Odbijający się echem szum pompowanej szybko krwi rozbrzmiał w jego uszach dobrze znanym, familiarnym rytmem. Bashar w skupieniu przesuwał głowicą po ciele, przymknął na moment oczy, starając się usłyszeć jakiekolwiek niepokojące tony i dźwięki, może coś nie tak w samym rytmie, może gdzieś w tej melodii pojawiała się nieproszona synkopa. Ale nie, im dłużej słuchał, tym mocniej był przekonany, że wszystko jest w porządku, a serce jest całkiem zdrowe. Tylko to tętno, takie przyspieszone…
— Nie mogę panu podać żadnych leków, aż nie dowiem się, co pan brał — powiedział w końcu, odsuwając się i zdejmując słuchawki.

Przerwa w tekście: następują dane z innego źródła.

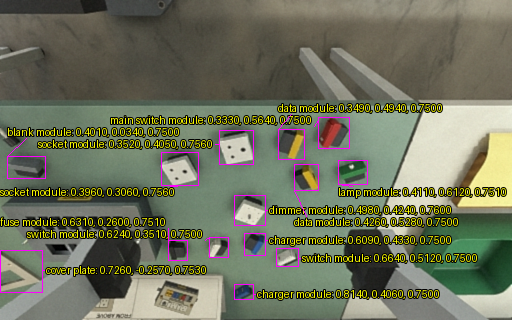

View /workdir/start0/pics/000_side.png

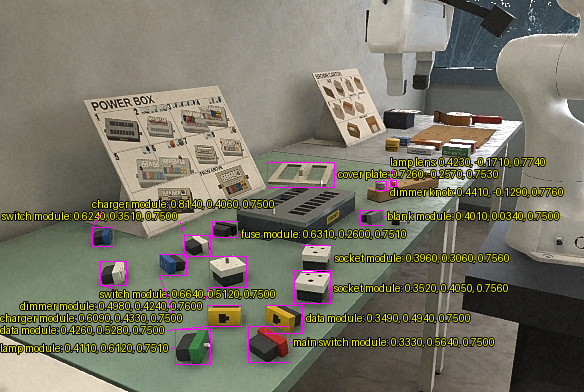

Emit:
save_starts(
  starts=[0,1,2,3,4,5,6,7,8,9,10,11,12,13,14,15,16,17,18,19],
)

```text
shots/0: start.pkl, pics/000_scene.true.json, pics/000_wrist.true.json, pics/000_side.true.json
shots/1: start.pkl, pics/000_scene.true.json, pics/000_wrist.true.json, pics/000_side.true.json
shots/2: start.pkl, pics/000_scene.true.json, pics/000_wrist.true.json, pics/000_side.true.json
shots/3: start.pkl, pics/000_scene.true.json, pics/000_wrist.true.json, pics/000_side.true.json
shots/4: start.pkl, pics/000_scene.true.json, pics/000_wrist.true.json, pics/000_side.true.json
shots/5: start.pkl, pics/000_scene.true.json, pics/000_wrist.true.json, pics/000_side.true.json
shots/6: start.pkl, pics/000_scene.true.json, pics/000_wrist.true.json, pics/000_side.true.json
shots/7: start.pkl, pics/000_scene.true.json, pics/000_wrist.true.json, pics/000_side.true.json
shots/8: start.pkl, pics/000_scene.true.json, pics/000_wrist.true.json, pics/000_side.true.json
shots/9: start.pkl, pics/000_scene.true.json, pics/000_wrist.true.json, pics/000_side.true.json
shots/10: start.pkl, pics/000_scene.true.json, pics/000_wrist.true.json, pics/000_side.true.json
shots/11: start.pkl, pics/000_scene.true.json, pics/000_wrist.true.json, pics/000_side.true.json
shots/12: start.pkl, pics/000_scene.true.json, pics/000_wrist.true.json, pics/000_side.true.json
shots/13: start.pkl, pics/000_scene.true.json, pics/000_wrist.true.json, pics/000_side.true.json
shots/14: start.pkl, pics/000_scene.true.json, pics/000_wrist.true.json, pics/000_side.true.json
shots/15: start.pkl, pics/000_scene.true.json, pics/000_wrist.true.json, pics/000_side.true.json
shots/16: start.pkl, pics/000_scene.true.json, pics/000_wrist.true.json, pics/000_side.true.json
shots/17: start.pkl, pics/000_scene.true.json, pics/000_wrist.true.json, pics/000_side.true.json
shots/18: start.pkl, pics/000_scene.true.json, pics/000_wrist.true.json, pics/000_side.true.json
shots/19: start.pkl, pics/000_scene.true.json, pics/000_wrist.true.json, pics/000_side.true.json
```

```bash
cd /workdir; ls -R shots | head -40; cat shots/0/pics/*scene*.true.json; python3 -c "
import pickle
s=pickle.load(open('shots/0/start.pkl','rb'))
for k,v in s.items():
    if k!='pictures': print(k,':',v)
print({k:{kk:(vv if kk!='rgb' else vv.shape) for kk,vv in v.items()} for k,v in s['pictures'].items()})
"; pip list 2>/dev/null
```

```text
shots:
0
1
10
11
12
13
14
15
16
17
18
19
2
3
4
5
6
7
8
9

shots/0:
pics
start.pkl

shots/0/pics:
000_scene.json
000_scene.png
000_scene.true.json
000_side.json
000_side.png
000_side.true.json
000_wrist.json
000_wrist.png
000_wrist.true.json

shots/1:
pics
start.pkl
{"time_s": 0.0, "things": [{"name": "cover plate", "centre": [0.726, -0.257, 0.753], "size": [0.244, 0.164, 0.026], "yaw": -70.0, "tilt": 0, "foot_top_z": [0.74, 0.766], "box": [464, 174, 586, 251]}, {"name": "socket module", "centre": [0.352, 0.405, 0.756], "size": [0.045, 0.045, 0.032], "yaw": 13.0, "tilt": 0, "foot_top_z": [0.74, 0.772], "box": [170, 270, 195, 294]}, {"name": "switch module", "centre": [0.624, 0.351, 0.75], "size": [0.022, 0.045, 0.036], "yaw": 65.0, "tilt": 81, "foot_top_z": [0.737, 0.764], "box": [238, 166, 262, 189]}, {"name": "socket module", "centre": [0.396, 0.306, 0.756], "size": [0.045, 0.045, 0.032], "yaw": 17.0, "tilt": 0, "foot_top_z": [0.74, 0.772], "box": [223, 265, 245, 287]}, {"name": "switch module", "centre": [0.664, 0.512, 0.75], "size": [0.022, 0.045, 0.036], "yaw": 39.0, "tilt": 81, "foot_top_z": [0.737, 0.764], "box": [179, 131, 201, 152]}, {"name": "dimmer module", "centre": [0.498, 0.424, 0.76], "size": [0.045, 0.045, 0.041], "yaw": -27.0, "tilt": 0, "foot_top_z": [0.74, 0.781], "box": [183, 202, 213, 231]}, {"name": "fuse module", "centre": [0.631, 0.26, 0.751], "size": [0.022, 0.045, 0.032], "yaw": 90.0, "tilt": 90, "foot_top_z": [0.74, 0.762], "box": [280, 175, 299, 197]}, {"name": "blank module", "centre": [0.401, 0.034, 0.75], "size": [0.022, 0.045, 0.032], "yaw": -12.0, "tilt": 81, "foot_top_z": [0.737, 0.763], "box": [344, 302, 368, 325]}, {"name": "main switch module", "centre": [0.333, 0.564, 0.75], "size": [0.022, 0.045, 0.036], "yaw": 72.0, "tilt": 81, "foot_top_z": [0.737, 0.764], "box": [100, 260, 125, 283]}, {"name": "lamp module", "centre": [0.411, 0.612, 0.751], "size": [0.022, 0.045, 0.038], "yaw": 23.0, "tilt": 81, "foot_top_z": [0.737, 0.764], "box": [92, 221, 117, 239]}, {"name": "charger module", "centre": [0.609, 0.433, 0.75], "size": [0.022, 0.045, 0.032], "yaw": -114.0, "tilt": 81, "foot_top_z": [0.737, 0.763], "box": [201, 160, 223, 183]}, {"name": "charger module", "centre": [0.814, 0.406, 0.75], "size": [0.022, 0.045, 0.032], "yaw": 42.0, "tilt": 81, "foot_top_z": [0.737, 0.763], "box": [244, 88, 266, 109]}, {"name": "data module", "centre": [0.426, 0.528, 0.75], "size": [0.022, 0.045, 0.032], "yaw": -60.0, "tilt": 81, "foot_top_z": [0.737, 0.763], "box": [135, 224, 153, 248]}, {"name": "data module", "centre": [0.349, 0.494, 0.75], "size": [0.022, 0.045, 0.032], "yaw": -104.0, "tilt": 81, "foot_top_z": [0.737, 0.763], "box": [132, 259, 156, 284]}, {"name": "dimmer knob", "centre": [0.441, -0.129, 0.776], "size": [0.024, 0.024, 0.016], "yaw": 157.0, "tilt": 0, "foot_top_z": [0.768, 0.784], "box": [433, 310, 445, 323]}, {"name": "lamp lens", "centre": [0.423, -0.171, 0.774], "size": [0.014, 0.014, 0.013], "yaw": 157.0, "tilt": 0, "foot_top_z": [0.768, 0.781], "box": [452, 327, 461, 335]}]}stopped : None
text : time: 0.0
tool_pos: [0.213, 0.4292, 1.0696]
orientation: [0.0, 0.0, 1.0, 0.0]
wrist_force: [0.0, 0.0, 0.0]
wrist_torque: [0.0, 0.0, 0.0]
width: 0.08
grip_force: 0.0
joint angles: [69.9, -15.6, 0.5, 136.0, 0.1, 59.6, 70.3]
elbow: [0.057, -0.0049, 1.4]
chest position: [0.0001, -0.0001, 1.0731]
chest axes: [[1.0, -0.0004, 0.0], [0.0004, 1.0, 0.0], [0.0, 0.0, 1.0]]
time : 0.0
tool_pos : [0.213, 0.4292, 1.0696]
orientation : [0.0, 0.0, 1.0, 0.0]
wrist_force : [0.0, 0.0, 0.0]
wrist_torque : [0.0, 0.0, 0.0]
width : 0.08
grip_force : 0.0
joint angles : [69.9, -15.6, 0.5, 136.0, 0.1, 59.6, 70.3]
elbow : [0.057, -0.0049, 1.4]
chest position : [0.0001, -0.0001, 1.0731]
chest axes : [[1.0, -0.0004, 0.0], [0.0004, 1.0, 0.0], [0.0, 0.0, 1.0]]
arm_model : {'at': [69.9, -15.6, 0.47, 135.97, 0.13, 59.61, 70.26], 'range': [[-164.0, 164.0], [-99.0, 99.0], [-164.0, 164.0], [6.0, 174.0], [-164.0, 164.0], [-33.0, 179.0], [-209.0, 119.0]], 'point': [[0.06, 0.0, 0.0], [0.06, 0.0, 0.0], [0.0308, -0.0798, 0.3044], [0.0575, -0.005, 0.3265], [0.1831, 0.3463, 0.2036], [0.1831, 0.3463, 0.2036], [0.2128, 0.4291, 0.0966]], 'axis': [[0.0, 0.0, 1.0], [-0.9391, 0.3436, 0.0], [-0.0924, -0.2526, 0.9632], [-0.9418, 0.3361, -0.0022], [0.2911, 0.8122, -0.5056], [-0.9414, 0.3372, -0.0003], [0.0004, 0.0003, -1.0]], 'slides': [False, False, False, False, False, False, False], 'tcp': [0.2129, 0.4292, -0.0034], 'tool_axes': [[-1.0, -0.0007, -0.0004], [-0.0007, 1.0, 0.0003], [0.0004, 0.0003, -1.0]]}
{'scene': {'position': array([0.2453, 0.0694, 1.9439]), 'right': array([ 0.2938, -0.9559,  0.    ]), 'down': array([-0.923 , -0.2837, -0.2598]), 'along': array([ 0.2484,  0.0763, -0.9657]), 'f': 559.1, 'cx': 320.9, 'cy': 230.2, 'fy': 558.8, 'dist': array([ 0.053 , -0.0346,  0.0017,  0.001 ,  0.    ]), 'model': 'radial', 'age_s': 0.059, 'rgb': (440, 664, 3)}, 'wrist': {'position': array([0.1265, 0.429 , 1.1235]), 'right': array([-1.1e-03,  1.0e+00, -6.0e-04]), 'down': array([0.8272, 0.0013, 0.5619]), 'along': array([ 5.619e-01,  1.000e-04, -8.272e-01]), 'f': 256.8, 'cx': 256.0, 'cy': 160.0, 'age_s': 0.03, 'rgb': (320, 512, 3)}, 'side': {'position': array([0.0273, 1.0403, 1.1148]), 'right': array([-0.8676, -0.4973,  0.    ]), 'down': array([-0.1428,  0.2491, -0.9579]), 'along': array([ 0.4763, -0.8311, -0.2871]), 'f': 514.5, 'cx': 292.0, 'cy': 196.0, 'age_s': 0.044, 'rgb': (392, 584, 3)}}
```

— Na miłość nie ma lekarstwa.
— Na ośli upór też nie — Bashar wstał, schował stetoskop. — Może się pan ubrać.
— Koniec badań? — spytał tamten, w głosie brzmiało autentyczne rozczarowanie.
— Koniec. Pacjent nie współpracuje.
— Zrobiłem wszystko, co pan doktor kazał! — zaprotestował, wstając.
Demon przeszedł kawałek, usiadł przy biurku, wyciągnął z szuflady jakąś barwną kartkę, zaczął zaznaczać coś w gąszczu pokrywających ją kwadracików. Mężczyzna podszedł bliżej, nachylił się nad nim, wsparł dłonią o biurko. Bashar przystawił swą pieczątkę, podpisał, odwrócił się do pacjenta. Powieka mu nie drgnęła, gdy tuż przed twarzą miał widok nagiego, całkiem wyrzeźbionego torsu. Przynajmniej pacjent o siebie dbał.
— Mówiłem, że może się pan ubrać.
— Liczyłem na to, że może pan doktor zmieni zdanie.
Szafka z ketonalem kusiła.
— Proszę się ubrać, ja zawołam pielęgniarkę i zaprowadzi pana na dalsze badania — zawyrokował, wstając.
Poszedł po pielęgniarkę, wyjaśnił jej, w czym rzecz, a gdy wrócił do gabinetu, jego pacjent siedział grzecznie na stołku, z koszulą zapiętą kulturalnie pod samą szyję. Wstał na widok wchodzącej do gabinetu kobiety, wziął kartkę ze skierowaniem na badania i równie grzecznie podreptał za siostrą, w końcu zniknął w trzewiach szpitala.
— Może jestem przewrażliwiony — mruknął do siebie demon. Ten olśniewający uśmiech coś zapowiadał i bardzo się Basharowi nie podobał.